Monday, April 8, 2013

The rant of blah

    Ugh. My brain has been in "I don't wanna" mode these past few days. I think it's my brain's way of recovering from a depression 'shut down'. For anyone those who are lucky enough to go through life not having to deal with clinical depression, a 'shut down' is pretty much what it says. It's where you pretty much shut down. You don't think, speak, feel. You don't anything. I have been on medication for the past several years, but there are still times when an episode manages to break through. I just pretty much just sit there real quiet for the whole day, only speaking when required. The thoughts in my mind are thoughts that I might not normally think. Usually things like if my husband or kids really need me, if they would be better off if I left. I don't feel any sadness though. That's the strange part. I just feel so.....empty. I don't feel anything. Thankfully though, by the next day things are usually back to normal....for the most part. It always seems that for the next few days after a breakthrough episode my brain feels somewhat drained. Like coming back from the edge took all I had or something.

    So how long have I struggled with this sickness? I was diagnosed when I was 13. I had hit an all time low and written a note to a friend in school saying that I was going to kill myself.
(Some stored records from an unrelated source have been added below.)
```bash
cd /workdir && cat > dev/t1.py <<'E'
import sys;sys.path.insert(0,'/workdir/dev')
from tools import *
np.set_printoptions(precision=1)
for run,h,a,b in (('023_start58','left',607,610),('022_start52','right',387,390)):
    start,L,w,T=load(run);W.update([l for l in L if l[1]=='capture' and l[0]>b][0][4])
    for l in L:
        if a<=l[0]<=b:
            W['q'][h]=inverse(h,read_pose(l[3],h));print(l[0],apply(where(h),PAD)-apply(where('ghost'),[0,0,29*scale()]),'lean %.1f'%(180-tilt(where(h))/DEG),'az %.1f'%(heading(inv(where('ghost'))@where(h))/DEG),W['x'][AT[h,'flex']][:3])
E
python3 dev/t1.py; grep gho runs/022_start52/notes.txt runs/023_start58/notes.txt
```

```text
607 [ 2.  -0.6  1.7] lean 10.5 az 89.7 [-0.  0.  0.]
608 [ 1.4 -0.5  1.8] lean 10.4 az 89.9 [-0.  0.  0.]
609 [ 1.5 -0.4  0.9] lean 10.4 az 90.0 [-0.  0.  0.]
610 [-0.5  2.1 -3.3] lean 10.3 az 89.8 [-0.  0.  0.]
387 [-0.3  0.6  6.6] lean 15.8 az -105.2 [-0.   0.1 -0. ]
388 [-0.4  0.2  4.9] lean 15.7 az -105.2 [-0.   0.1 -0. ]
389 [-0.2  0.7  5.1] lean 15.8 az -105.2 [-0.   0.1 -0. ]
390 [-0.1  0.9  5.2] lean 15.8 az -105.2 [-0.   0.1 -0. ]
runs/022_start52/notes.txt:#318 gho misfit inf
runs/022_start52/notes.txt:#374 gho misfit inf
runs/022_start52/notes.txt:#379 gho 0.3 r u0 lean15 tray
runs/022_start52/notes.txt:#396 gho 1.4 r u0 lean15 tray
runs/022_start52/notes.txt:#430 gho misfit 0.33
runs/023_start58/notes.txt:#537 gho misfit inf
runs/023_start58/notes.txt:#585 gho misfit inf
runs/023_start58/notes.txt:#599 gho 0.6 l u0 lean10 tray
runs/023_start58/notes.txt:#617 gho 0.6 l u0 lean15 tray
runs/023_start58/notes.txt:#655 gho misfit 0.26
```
My mom immediately took me to a counselor to find out what was going on. After my diagnosis, I was started on antidepressants. I found these made things worse. One even put me in such a daze that during the 2-3 months that the medication was in my system I have no memory of. Apparently my sister (who is six years younger than me) was looking after me. I eventually gave up on meds and took a more natural approach to treating my depression. Through meditation, journals, friends, and more, I found I was able to overcome I my depression for the longest time medication free. It wasn't until after I had my second son that I found I could no longer fight my depression on my own. I didn't have the time for myself to do things like meditation or even to write in journals. No time for friends. Not even time for me. Plus with hormonal postpartum, the depression was just too much. After talking to my doctor and expressing my concerns with medications, we tried 2 or 3 medications before finding my current antidepressant. Though it has had to be increased in dosage in the 4 years I have been taking it, I find it has been helping me better than if I were to go without. As a mother of two boys, and a wife, I don't always have time for myself. I have found sometimes it doesn't hurt to have that little extra medicated help.

    There are those out there that may not believe that depression is a true mental sickness. They may feel it is only a state of mind. I know a lot of people like that. I have had to deal with their prejudices for years. All I can say to them is they are not me. They have not had to deal with my struggles, and they are blessed to not have this sickness. I go through each day fighting my fight. Living each day one at a time, and facing them as they come. I don't worry about tomorrow, just today, because before tomorrow can come I must first get through this day.